Bryce K. Nielsen said:
I think I finally figured it out. And as is the case with most bugs, it's
happening in a completely different area than I suspected it to happen.
You'd think 10 years of debugging applications would have taught me to look
in the least suspectful areas. Bugs are always in the last place you look... [...]
was done on the Form's thread, I called Form.Invoke(event), so all the
logging was also done on the Form's thread. I have now created a new

I had a deep suspicion that it was your UI interface logic that was
causing the problem :) I didn't want to say it explicitly...

I tried to hint with:

* Are you sharing the connection between multiple threads? Does the
problem also occur with only a single thread?

* What does the full stack trace for the exception look like?

* Have you tried detaching it from your user interface, so it runs only
in the console?

.... slowly getting more explicit :)
This answers a lot of questions:
- The simple insert is ExecuteNonQuery (something that was puzzling me for
a long time, since no where else am I executing non query but the error
message says I am).

The stack trace should have told you this straight away
(Exception.StackTrace).
I am wondering now what would be the best way to fix this. Here's how it's
working:
- Form creates MainProcessing object/thread and subscribes to events
- MainProcessing thread creates 12 sub DataProcessing threads and
subscribes to events
- sub DataProcessing thead raises an event to MainProcessing thread.
- MainProcessing thread logs the event in the database ** this is where
error is occuring ** and then raises same event to Form.
- Form updates GUI controls on it's own thread.

Since the thread is raising event to object, it's executing on that thread
and not on the original object's thread. Is there a way to merge this in the
event?

Can you rephrase these two sentences? Merge what into what, exactly?
Otherwise what, am I going to need to create/destroy the Connection
every time I log, to guarantee that the connection is opened on the
appropriate thread?

ISTM that you need a separate connection if you want to put the logging
in the MainProcessing thread. Wouldn't it be better to do you logging on
the thread that does the work, where it's part of the same transaction
etc.? (I don't know how you're handling transactions etc.)

This blog (see the comments) has good information on the transaction
issues for cross-thread transactions, to make all the connections use
the same transaction:

http://blogs.msdn.com/angelsb/archive/2004/07/07/175586.aspx

-- Barry
 
* Have you tried detaching it from your user interface, so it runs only
in the console?

Unfortunately, the problem would have still been there. The problem wasn't
with the GUI, but rather with the DB-logging.
Can you rephrase these two sentences? Merge what into what, exactly?

Here's how the threads are working:

- FormThread launches a MainProcessThread
- MainProcessThread does a bunch of junk (including DB logging)
- MainProcessThread launches 12 DataProcessThreads
- DataProcessThreads SqlBulk copy junk
- DataProcessThreads raise events that are DB-Logged in the
MainProcessThread.

Originally my SqlConnection object for my DBLogging was only created once,
but open/closed on each log.
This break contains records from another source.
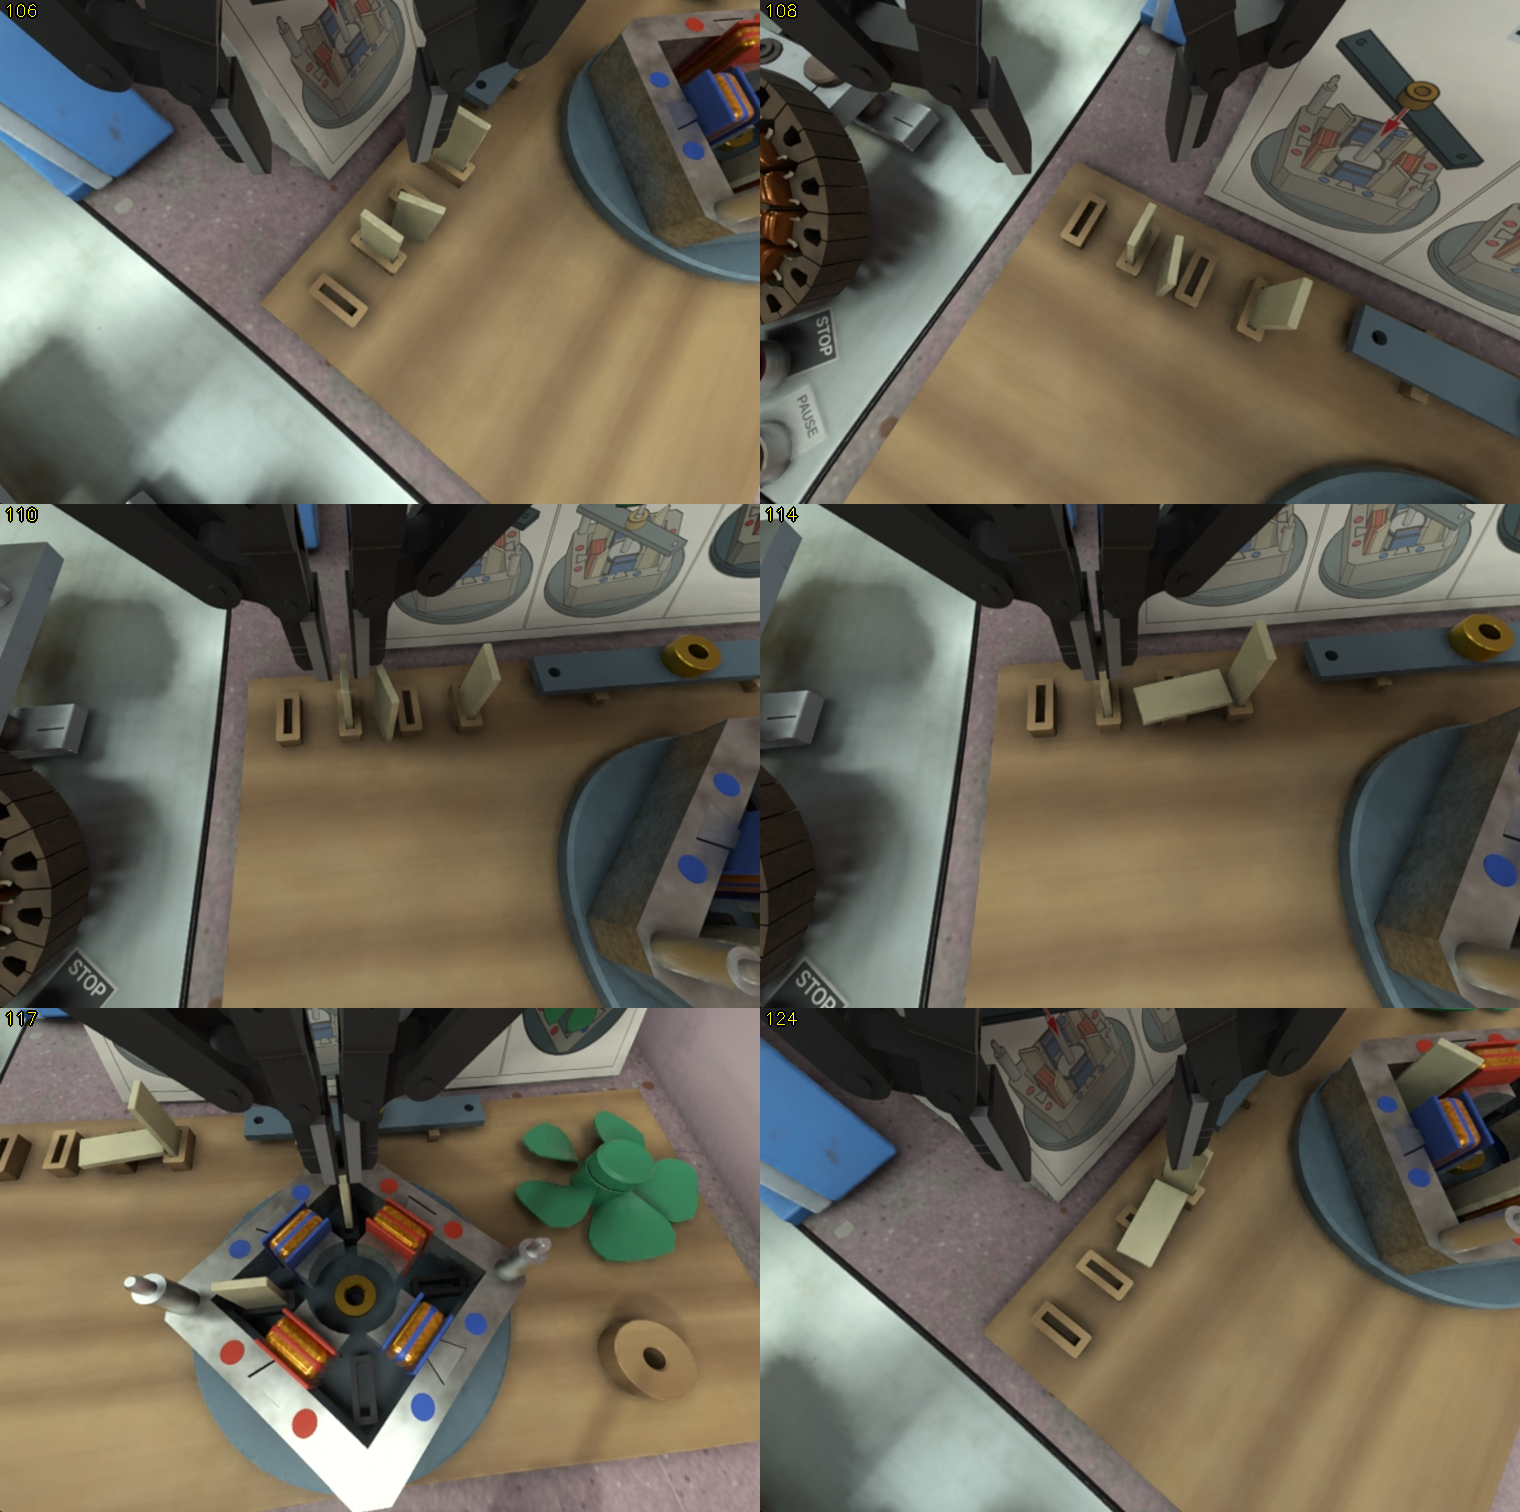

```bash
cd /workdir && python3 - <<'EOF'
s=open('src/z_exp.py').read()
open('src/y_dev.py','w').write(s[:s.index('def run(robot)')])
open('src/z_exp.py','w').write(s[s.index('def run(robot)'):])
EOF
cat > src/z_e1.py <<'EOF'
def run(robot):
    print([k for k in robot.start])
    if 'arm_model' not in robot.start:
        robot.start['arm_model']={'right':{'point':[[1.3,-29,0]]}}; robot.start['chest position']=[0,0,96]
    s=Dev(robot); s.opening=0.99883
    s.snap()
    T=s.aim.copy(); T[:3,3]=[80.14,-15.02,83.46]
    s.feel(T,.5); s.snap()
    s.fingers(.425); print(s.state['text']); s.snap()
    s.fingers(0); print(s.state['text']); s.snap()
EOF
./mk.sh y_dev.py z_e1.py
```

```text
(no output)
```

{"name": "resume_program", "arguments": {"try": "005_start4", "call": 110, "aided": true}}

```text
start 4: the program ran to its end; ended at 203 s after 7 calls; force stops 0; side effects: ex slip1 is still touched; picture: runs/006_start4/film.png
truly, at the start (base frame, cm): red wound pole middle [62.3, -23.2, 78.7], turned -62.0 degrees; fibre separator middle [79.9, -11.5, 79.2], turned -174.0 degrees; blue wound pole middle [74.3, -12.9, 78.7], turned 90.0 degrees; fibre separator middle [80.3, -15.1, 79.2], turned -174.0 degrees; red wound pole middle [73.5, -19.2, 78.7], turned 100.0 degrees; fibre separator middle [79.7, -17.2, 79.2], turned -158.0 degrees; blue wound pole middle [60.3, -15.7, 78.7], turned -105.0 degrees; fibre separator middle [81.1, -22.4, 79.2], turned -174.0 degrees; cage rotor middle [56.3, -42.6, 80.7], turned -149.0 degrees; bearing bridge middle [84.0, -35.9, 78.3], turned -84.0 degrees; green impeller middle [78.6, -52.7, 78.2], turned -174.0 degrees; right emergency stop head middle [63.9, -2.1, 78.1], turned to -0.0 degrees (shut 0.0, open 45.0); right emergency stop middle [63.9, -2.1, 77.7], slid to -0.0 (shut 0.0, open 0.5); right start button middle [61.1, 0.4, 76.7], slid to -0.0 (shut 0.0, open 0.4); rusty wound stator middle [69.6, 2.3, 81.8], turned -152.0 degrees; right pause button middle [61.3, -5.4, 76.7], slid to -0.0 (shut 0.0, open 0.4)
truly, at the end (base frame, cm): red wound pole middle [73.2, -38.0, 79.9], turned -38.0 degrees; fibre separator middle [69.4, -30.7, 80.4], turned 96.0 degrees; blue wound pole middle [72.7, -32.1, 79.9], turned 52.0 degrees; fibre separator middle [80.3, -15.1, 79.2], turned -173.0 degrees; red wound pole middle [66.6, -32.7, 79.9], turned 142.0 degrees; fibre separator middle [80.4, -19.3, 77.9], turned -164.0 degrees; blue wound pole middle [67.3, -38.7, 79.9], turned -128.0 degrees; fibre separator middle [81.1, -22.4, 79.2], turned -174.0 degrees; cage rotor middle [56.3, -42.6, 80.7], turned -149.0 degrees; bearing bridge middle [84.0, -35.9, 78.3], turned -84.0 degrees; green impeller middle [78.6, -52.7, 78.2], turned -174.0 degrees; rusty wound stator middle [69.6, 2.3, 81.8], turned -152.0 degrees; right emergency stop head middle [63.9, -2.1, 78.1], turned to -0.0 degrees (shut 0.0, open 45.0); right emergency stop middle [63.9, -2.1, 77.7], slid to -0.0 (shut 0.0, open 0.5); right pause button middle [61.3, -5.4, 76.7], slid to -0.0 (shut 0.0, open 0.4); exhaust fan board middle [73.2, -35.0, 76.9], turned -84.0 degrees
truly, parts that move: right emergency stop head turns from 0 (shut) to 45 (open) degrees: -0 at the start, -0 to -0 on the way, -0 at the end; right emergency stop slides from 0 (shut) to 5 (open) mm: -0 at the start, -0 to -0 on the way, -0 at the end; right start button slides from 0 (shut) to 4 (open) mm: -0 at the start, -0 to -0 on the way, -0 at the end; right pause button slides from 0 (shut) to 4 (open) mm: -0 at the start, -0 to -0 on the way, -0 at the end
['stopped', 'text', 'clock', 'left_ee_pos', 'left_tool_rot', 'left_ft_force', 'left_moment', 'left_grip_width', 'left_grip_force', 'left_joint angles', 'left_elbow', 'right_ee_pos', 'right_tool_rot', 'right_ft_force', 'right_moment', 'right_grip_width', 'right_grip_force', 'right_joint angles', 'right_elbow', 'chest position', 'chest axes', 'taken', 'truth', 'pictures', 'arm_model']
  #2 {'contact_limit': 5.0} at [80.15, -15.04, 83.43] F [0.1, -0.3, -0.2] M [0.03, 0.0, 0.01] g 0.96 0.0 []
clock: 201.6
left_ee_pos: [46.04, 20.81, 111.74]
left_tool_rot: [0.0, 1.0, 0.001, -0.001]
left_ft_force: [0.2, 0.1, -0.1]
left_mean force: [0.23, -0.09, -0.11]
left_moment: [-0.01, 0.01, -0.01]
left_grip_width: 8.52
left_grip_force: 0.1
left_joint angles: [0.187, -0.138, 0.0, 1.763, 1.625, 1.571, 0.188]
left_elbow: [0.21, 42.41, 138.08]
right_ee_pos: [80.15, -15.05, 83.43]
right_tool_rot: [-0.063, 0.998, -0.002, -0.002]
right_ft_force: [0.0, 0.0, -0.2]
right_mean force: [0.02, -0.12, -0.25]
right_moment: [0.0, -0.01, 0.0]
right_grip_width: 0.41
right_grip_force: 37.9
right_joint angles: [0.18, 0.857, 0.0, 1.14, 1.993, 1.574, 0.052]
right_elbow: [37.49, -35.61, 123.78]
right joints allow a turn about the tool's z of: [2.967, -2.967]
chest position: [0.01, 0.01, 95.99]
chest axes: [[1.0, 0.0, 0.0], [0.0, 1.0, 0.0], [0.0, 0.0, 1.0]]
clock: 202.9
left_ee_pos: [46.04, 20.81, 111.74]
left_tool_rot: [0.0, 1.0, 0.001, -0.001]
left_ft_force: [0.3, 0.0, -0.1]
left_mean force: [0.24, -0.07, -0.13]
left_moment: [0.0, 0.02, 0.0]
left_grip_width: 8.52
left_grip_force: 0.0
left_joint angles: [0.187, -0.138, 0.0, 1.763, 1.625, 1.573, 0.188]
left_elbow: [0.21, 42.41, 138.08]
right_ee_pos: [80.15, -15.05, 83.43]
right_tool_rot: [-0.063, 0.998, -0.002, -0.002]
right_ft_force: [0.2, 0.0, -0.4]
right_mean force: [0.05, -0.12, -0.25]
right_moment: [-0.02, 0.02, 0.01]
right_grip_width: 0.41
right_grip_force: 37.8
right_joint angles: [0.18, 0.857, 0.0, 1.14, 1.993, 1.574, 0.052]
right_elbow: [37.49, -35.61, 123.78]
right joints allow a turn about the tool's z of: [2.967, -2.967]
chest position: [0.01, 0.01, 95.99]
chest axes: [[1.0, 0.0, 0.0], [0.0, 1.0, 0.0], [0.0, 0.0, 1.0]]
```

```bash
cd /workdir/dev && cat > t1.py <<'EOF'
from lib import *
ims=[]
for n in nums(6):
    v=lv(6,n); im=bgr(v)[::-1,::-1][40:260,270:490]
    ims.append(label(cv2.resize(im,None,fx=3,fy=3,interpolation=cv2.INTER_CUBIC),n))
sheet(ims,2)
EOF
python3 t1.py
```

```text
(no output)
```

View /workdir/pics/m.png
Originally this all happened on the FormThread,
and whenever the DataProcessThreads raised an event, I called
Form.Invoke(event) to log it. So, the connection was created on the form
thread, then open/closed still on the form thread.
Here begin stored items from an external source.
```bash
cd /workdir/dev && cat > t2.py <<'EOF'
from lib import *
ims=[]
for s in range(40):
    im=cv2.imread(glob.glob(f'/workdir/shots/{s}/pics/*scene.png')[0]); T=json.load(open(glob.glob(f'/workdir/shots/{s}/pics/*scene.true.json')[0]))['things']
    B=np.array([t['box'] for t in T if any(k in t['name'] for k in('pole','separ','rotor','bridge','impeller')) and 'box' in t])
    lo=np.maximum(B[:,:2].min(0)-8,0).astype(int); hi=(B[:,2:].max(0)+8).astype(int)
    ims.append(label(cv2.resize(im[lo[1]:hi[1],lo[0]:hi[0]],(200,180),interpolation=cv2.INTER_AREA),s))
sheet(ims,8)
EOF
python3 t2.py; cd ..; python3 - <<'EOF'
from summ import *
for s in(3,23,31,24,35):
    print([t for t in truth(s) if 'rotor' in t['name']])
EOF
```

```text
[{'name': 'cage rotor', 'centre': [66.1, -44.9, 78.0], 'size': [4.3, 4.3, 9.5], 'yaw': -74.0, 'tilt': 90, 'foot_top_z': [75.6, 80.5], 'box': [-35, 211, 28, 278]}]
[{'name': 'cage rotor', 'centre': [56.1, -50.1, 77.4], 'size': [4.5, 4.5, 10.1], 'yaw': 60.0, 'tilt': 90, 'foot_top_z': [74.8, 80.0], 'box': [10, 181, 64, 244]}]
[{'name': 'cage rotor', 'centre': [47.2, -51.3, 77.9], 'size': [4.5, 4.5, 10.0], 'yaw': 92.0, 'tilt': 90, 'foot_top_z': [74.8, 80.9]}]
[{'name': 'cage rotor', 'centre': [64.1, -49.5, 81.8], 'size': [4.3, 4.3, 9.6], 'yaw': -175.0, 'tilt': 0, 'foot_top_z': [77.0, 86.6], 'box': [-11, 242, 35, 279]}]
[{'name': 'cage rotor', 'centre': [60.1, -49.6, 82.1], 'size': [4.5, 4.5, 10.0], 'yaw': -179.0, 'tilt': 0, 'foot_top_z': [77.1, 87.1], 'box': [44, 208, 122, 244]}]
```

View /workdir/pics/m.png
Now, separating the main processing from the Form thread, the DBLogging is
in this thread too. Problem is, events raised from the DataProcess thread
are executing on the DataProcess thread, not the MainProcessThread. Since my
object is not a Control, I don't have any way of invoking this event on the
MainProcess thread (where the Connection object was created).

So here's my current delima. I have an object on ThreadA that subscribes to
an event of an object on ThreadB. When ThreadB raises the event, how do I
get the code to execute on ThreadA?

My current workaround is to just create the SqlConnection object each time I
log a message. Seems a little expensive, but at least it's working now.